Olhei, então, para a ponte das barcas, para aquela zona do delta do Ebro que parecia mesmo África, perguntando a mim próprio quanto tempo teríamos ainda de esperar até vermos o inimigo, à escuta dos ligeiros ruídos que significassem esse acontecimento misterioso chamado ‘contato’. O velhinho continuava sentado.
- Que animais eram? – perguntei,
- Eram só três animais – explicou – Duas cabras, um gato. Havia ainda quatro casais de pombos.
- E teve de os abandonar? – insisti.
- Tive. Por causa da artilharia. O capitão mandou-me seguir, por causa da artilharia.
- E você não tem família? – inquiri, vigiando a outra extremidade da ponte, onde os últimos carros se apressavam a descer para a margem.
- Não – respondeu. – Só os animais que lhe disse. O gato, é claro, com esse não haverá perigo. Os gatos governa-se sozinhos, mas não faço ideia do que vai ser dos outros.
- Quais são as suas ideia políticas? – perguntei.

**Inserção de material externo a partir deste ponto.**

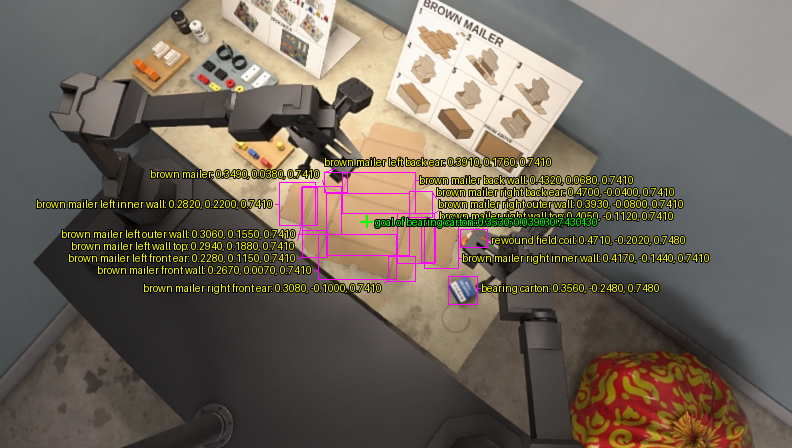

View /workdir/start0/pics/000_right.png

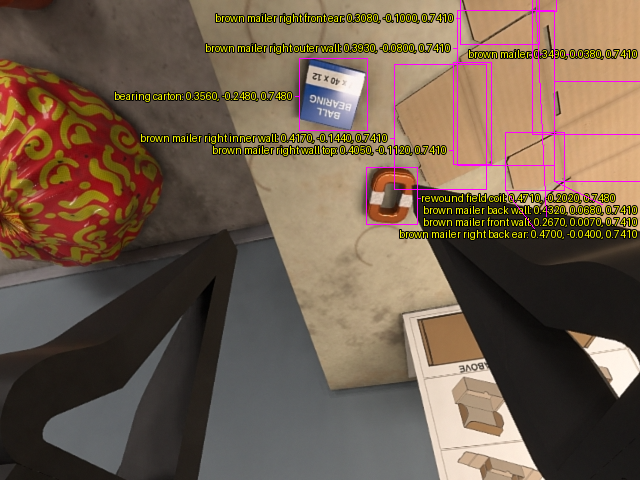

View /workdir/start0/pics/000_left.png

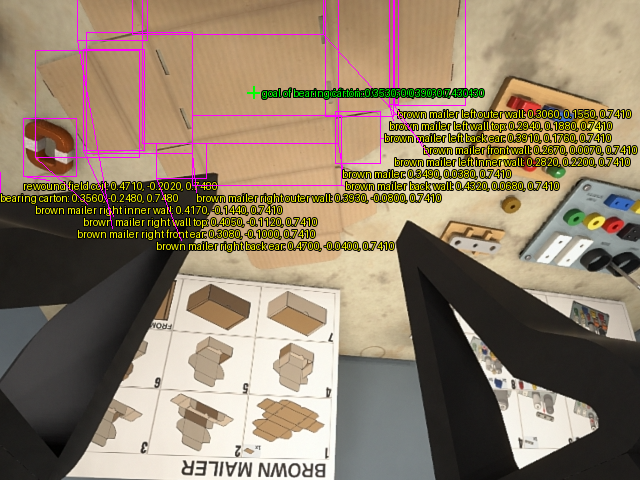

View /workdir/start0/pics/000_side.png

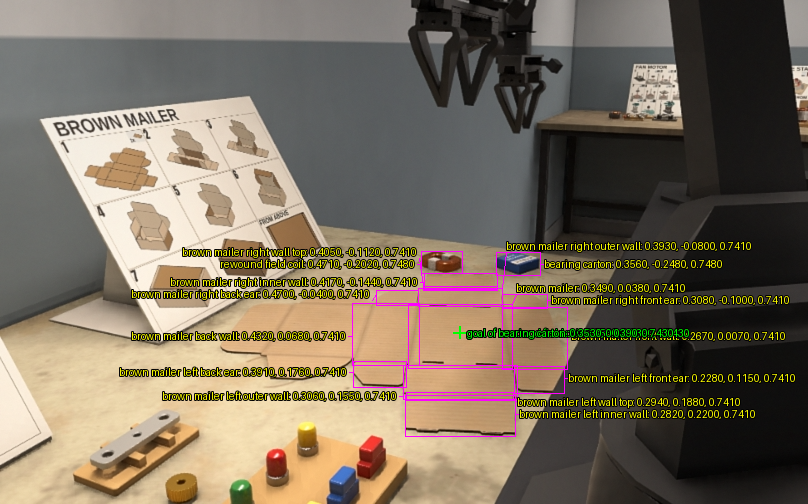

- Não tenho ideias políticas – respondeu. – Tenho setenta e seis anos. Já caminhei doze quilómetros e agora acho que não posso andar mais.
- Mas isto não é um bom lugar para ficar parado – observei. – Se aguentar, arranjará um camião na encruzilhada para Tortosa.
- Vou esperar aqui um bocado – respondeu ele. – Depois irei. Para onde é que vão esses camiões?
- Para Barcelona – disse-lhe eu.
- Não conheço ninguém para esses lados – comentou. – Mas muito obrigado. Muito, muito obrigado.
Olhava para mim. O seu rosto estava pálido, denunciando fadiga. Depois . vendo-se nitidamente que precisava de compartilhar as suas preocupações com alguém . disse:
- Tenho a certeza que com o gato não haverá perigo. Não preciso de me preocupar com ele. O pior são os outros. Diga-me uma coisa: O que é que pensa a respeito dos outros?
- Acho que se vão desenrascar.
- Acha que sim?
- Porque não? . retorqui-lhe, olhando para a outra margem onde já não havia quaisquer carroças.
- Mas que hão-de eles fazer debaixo do fogo de artilharia, quando a mim me disseram para retirar?
- Você deixou o pombal aberto? . perguntei-lhe.
- Deixei.
- Então os pombos fogem.
- Sim, claro que fogem. Mas os outros? Nem é bom pensar nos outros!
- Se já repousou é melhor andar . apressei-o eu. . Levante-se e experimente andar.
- Obrigado . disse.
Levantou-se, oscilou como um pêndulo, e deixou-se cair para trás, sentado na poeira.
- Eu cuidava dos animais . disse, melancolicamente.
E, agora, já não era para mim que falava.
- Eu só cuidava dos animais...
Não havia nada a fazer-lhe. Estávamos no domingo de Páscoa, e os fascistas avançavam para o Ebro. O dia mostrava-se triste e cinzento. As nuvens rasavam a terra. Por isso, não apareciam os aviões do inimigo. Essa circunstância e o facto de os gatos serem capazes de perfeitamente tomarem conta de si mesmos, eram as únicas coisas que, poderiam constituir para o velhinho um pálido sorriso da fortuna.